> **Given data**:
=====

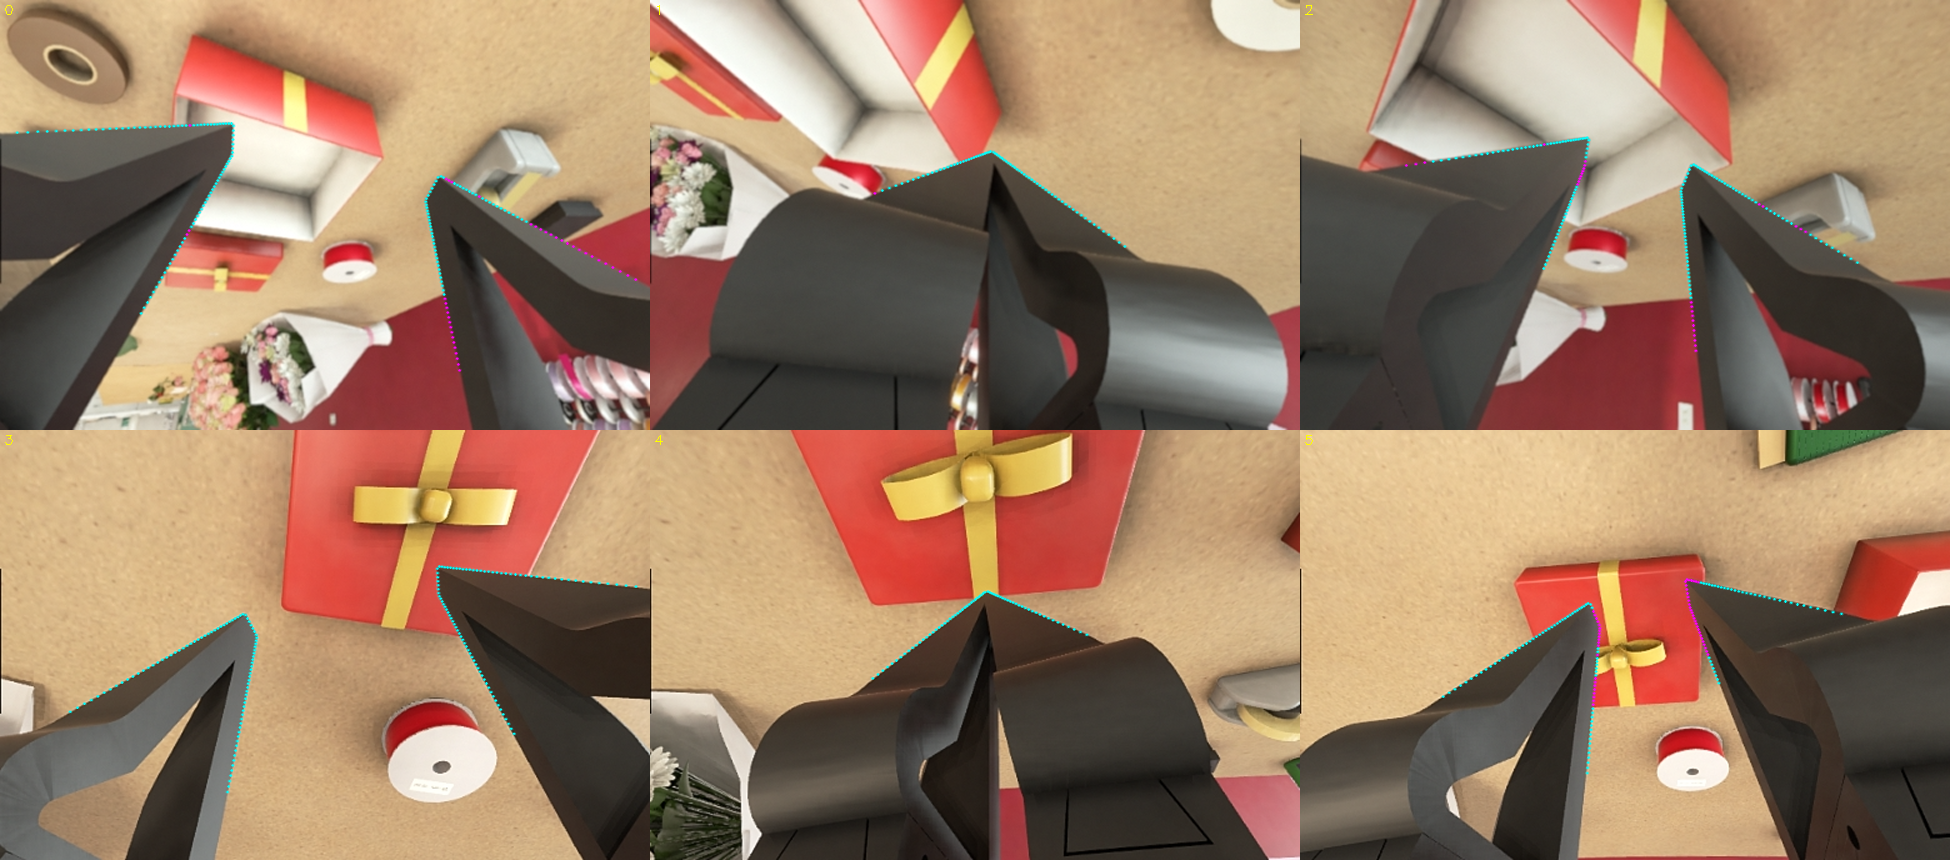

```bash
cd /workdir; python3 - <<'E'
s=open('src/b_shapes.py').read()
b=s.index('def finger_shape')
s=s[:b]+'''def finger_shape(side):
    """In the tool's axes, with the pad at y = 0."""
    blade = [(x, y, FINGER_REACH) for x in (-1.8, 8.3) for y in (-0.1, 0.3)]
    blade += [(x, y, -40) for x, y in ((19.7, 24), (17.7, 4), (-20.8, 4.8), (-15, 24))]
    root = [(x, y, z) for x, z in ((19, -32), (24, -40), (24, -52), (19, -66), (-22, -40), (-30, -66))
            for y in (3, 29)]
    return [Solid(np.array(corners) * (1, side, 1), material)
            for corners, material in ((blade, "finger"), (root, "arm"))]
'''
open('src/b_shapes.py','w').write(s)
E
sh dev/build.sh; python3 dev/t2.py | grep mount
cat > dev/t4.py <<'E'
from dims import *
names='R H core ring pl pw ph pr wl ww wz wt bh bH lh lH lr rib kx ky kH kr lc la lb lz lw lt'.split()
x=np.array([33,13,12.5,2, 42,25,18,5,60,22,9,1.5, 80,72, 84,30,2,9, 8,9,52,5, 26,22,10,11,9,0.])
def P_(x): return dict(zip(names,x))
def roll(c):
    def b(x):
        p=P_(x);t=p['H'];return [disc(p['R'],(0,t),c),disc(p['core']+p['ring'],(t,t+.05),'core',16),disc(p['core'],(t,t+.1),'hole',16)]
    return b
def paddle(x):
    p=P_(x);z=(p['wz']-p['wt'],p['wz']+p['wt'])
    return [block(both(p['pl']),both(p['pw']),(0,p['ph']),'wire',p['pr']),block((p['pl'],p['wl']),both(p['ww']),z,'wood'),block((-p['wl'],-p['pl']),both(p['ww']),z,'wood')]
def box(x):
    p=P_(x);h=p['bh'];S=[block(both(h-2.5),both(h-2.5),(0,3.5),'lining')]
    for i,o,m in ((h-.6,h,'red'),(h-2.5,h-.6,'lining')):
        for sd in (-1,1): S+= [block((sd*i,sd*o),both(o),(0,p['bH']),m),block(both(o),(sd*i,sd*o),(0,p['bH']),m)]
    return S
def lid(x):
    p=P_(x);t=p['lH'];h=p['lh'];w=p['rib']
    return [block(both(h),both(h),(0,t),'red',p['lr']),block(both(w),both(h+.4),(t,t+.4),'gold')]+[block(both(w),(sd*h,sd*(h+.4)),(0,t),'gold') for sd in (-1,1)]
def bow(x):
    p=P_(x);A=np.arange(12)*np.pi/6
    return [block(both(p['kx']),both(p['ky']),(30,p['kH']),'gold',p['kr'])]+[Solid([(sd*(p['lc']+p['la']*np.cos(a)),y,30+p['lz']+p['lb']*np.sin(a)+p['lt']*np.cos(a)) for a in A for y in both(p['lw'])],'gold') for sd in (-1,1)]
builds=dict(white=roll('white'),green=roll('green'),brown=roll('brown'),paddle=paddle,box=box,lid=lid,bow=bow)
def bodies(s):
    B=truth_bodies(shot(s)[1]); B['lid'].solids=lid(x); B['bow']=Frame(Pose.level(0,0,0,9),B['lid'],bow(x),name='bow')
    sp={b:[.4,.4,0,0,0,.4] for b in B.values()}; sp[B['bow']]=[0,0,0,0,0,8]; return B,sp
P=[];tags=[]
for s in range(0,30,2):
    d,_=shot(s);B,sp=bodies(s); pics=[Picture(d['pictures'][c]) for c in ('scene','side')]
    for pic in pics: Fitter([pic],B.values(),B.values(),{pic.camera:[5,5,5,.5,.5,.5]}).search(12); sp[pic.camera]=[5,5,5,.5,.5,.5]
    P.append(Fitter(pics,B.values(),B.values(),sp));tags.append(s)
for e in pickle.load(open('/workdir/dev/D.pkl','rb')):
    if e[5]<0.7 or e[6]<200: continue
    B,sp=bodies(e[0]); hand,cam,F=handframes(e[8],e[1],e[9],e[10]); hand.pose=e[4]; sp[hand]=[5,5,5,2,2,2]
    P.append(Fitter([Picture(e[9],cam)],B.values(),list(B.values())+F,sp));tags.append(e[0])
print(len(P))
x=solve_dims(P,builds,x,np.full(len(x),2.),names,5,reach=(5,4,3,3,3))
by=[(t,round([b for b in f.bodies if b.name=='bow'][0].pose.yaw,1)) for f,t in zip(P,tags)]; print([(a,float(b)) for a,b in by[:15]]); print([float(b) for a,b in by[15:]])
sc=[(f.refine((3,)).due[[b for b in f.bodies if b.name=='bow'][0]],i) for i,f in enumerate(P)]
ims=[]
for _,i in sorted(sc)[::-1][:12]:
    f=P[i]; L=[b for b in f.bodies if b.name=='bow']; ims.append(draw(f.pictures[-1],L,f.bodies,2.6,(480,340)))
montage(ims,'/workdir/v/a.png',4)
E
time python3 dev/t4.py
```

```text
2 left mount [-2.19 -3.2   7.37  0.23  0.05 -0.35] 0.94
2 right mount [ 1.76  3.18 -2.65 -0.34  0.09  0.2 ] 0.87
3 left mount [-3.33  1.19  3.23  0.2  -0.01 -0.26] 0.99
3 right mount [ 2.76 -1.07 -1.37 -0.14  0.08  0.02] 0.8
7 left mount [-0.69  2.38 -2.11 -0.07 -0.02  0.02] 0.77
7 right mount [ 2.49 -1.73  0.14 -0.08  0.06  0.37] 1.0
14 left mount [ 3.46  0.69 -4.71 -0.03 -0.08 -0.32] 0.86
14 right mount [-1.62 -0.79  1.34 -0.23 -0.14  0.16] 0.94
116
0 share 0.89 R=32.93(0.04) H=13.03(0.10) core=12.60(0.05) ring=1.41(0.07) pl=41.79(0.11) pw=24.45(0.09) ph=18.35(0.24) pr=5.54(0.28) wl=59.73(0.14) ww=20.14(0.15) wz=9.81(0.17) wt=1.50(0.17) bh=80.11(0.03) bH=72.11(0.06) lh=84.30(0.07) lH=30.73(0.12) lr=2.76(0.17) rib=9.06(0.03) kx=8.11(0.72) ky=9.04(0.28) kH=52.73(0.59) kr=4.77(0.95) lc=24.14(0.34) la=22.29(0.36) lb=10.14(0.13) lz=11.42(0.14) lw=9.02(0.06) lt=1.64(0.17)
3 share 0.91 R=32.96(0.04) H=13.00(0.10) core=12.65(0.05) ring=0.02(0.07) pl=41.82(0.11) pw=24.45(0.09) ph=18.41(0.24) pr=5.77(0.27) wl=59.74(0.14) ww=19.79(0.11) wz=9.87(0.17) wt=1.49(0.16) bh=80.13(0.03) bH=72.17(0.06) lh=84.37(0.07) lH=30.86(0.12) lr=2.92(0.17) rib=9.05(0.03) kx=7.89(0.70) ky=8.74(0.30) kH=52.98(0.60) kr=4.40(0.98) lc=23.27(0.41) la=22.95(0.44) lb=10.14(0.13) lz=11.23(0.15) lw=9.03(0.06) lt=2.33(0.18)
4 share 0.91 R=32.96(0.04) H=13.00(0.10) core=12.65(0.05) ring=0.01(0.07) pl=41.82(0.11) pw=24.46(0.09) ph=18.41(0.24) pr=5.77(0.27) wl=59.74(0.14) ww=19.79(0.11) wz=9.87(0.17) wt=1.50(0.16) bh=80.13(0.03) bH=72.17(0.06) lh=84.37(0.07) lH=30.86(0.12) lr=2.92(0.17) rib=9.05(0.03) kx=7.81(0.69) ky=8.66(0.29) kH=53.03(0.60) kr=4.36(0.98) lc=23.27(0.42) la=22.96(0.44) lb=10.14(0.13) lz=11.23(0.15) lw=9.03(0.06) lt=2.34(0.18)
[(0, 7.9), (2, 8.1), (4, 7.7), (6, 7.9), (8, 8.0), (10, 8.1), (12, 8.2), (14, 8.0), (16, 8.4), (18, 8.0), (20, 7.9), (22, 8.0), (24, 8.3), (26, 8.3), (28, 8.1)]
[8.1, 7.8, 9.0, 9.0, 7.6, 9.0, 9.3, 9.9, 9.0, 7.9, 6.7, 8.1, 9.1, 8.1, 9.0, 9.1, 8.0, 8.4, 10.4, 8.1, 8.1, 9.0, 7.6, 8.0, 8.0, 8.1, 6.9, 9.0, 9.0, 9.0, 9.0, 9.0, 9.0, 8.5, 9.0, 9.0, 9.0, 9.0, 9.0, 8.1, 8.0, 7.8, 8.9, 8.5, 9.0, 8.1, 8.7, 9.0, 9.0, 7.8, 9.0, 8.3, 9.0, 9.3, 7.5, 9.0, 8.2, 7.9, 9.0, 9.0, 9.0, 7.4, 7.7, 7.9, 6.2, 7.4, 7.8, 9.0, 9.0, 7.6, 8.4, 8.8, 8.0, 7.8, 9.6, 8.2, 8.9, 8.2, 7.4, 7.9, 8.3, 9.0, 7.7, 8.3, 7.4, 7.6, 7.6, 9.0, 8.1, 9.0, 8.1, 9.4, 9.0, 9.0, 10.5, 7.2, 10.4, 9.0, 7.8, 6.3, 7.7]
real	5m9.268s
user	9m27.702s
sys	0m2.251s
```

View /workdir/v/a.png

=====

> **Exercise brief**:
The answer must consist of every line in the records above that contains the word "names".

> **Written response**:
names='R H core ring pl pw ph pr wl ww wz wt bh bH lh lH lr rib kx ky kH kr lc la lb lz lw lt'.split()
def P_(x): return dict(zip(names,x))
x=solve_dims(P,builds,x,np.full(len(x),2.),names,5,reach=(5,4,3,3,3))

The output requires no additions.